As shown in FIGS. 4 and 5, the operation device 10 is provided
with: the operation member 11; a two-dimensional support mechanism
in which a pair of one-dimensional support mechanisms 12, 13 is
connected in series; and the pair of potentiometers (biasing
mechanisms) 14, 15.
The two-dimensional support mechanism is the mechanism that
individually displaceably supports the operation member 11 in
mutually crossing two directions of an axis line X1 direction and
an axis line X2 direction.
The potentiometers 14, 15 are provided with swing members 14c, 15c
that can swing from a central neutral position to both sides, and
they are modules that output voltage signals according to swing
angles of the swing members 14c, 15c. In addition, the
potentiometers 14, 15 are the modules that function as biasing
mechanisms provided with springs (illustration is omitted) that
bias the swing members toward the neutral position.
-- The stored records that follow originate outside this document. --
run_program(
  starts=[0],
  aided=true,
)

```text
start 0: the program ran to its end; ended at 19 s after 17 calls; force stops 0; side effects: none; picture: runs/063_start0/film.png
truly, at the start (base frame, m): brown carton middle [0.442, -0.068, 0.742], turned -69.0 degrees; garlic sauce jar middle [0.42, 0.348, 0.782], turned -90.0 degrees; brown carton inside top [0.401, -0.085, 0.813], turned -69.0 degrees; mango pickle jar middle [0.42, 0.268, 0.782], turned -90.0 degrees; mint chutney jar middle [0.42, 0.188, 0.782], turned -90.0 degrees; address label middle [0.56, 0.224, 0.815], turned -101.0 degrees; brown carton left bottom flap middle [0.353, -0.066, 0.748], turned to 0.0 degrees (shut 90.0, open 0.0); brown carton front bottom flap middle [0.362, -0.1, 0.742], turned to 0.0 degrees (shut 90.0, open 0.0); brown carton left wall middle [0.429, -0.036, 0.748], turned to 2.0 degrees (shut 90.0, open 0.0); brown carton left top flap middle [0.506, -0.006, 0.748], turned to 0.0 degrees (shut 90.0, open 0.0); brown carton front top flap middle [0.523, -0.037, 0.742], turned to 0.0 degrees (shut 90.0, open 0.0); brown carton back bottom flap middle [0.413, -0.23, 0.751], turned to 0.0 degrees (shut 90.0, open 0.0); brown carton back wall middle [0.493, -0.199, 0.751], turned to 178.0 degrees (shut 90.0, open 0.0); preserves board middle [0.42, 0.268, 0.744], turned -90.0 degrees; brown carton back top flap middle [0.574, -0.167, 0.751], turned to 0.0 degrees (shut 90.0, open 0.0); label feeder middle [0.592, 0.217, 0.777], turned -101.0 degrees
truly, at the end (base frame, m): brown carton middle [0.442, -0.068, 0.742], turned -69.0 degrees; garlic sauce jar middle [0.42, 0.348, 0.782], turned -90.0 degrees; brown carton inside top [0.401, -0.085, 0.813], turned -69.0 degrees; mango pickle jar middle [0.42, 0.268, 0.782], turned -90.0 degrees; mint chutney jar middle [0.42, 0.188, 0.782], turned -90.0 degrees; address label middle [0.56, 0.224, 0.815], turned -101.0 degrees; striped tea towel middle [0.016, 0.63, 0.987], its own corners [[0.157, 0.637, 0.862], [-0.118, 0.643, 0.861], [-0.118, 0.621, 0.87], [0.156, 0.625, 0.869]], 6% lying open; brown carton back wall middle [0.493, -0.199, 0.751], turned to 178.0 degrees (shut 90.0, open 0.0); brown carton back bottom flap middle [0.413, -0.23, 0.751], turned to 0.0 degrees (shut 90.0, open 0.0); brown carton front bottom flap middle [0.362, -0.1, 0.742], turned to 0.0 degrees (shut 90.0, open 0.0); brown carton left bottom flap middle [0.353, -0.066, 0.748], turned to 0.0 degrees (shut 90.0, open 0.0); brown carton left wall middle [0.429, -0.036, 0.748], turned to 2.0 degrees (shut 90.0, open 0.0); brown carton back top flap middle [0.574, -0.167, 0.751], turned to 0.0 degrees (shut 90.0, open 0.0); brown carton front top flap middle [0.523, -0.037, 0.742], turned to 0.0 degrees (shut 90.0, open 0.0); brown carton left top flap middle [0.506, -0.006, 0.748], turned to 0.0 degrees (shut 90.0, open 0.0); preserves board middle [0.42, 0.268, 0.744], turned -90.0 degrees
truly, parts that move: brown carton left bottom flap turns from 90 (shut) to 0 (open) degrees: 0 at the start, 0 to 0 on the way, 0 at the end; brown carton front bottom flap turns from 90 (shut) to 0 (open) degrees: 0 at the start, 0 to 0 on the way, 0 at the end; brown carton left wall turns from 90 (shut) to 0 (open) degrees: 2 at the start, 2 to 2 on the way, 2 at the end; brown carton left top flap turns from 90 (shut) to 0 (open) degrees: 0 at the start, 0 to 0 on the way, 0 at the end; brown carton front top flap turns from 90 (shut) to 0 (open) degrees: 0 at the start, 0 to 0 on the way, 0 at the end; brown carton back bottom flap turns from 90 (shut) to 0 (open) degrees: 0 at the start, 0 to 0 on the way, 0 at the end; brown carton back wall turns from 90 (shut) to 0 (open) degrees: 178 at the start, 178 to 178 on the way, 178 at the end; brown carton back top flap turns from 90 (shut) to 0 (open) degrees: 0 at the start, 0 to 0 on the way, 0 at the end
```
Hereinafter, each portion of the operation device 10 will be
explained.
First of all, the operation member 11 will be explained.
As shown in FIG. 3, the operation device 10 of the embodiment is
provided with the operation member 11 displaceable by the operator.
The operation member 11 is held at the neutral position shown by a
continuous line in FIG. 3 by the biasing forces generated by the
pair of potentiometers 14, 15. The operator can displace the
operation member 11 at any position between positions 11a and 11b
in the axis line X1 direction coincident with the travel direction.
In addition, the operator can displace the operation member 11 to
any position between positions 11c and 11d in the axis line X2
direction coincident with the vehicle-width direction. The operator
can displace the operation member 11 to an arbitrary position by
combining the displacement along the axis line X1 and the
displacement along the axis line X2.
When the operation member 11 is displaced to the position 11a of
FIG. 3, the operation device 10 outputs a speed command signal to
advance the electric mobility 100 at a predetermined maximum speed.
In addition, when the operation member 11 is displaced to the
position 11b of FIG. 3, the operation device 10 outputs a speed
command signal to reverse the electric mobility 100 at a
predetermined maximum speed.
When the operation member 11 is displaced to the position 11c of
FIG. 3, the operation device 10 outputs a steering command signal
to turn the electric mobility 100 in a right direction at a
predetermined maximum steering angle. In addition, when the
operation member 11 is displaced to the position 11d of FIG. 3, the
operation device 10 outputs a steering command signal to turn the
electric mobility 100 in a left direction at a predetermined
maximum steering angle.
Next, the one-dimensional support mechanism 12 will be
explained.
As shown in FIG. 4, the one-dimensional support mechanism 12 is
provided with: a roll rail (rail member) 12a; a roll slide (slide
member) 12b; a roll cap (slide member) 12c; and a roll bracket
12d.
As shown in FIG. 7, the roll rail 12a is a member that extends
along the axis line X2, and is attached to a pitch plate 13b
through the roll bracket 12d. As shown in FIGS. 4, 7, and 8, the
roll slide 12b is attached to the operation member 11, and is
movably attached to the roll rail 12a along the axis line X2.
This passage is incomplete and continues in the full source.